Other factors, such as the iPhone 12 cable not being compatible with power adapters from previous iPhones, could mean they have to make more purchases.

In a statement, Apple said that it had made the decision to remove the power adapter as part of its goal to become entirely carbon neutral by 2030.

“At Apple, we dedicate our resources and innovation to protect the planet we all share. Already carbon neutral for our own operations, earlier this year we set an ambitious goal to become carbon neutral for our entire supply chain and product usage by 2030 – so every Apple device sold will have net zero carbon impact,” a spokesperson said.

“One of the steps along our path is to reduce the materials used in our products and packaging.

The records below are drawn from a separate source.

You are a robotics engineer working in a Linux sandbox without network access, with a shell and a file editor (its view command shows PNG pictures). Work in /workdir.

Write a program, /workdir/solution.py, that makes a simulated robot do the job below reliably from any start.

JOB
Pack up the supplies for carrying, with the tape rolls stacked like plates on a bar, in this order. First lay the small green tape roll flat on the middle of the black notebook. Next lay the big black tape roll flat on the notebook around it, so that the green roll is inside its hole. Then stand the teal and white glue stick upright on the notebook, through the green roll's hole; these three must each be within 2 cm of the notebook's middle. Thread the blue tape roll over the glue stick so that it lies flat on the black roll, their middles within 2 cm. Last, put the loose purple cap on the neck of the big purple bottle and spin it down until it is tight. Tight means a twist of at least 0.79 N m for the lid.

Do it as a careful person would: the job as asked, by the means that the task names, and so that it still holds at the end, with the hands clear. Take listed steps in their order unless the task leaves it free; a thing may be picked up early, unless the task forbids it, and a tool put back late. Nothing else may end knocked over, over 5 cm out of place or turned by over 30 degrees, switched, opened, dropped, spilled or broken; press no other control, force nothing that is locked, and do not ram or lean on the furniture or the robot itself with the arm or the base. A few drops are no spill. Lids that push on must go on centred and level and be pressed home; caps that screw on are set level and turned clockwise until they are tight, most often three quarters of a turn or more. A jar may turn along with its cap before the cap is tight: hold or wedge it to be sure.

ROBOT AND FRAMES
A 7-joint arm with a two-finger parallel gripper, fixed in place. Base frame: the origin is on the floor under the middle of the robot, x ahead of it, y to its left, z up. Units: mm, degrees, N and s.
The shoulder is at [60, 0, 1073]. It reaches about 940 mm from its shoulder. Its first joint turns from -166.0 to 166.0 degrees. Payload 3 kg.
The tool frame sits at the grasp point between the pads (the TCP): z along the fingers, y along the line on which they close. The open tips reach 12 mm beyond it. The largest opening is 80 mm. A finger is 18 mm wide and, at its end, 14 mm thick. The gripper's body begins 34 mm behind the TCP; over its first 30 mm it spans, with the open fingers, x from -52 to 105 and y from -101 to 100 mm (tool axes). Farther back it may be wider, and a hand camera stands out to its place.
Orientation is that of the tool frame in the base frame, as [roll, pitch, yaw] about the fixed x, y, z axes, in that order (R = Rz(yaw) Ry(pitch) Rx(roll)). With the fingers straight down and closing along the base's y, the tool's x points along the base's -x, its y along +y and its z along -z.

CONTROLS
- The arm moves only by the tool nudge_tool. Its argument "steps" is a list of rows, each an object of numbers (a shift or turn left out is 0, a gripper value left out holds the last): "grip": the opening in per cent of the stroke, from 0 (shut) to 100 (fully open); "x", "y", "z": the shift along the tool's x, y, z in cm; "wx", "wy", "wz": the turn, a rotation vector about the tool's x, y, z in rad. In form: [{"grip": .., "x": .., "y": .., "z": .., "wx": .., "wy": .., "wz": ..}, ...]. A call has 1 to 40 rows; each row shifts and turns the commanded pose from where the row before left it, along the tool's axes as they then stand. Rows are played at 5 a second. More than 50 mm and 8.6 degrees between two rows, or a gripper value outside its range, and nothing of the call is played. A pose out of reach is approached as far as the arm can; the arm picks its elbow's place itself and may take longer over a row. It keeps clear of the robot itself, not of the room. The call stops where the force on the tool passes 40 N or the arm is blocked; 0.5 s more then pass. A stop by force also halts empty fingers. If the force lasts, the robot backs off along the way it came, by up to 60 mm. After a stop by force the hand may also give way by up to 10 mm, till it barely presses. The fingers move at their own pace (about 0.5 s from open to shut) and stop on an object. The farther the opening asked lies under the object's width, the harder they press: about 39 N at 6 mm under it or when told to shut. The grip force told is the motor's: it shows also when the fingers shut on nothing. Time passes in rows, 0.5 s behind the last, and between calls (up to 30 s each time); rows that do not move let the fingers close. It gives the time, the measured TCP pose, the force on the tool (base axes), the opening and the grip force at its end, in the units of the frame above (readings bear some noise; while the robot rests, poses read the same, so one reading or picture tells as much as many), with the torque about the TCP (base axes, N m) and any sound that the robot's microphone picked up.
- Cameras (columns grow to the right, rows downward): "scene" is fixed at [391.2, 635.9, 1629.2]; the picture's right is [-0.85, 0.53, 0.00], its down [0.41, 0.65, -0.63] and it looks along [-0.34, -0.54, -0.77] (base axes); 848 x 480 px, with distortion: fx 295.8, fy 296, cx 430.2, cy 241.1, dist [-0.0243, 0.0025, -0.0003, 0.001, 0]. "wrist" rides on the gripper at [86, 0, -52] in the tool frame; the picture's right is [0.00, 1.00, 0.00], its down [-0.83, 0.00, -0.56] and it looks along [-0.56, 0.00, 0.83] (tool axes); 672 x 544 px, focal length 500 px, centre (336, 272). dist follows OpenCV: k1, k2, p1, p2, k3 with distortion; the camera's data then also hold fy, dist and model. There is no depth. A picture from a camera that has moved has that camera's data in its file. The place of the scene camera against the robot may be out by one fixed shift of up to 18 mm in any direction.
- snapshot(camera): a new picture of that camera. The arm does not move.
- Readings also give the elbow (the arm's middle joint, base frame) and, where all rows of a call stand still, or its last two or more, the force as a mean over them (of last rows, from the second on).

With billions of USB-A power adapters already in use across the world, we decided not to include them with iPhone and Apple Watch this year. Power adapters represented our largest use of zinc and plastic. Eliminating them from the box also allows for smaller, lighter packaging. And, we’re transitioning our manufacturing partners to renewable energy.  

“Altogether, the changes we’ve made for iPhone 12 and Apple Watch cut over 2 million metric tons of carbon emissions — equivalent to removing 500,000 cars from the road per year — and we hope others will follow our lead.”

Rather than restricting sales of the chargers, Apple could make its phones more easily repairable and recyclable.

Recently, the EU voted in favour of establishing stronger “right to repair” rules that would make it harder for software updates or other factors to degrade the phone.

It aims to put an end to what it calls “premature product obsolescence”, penalising companies whose products are unsustainable.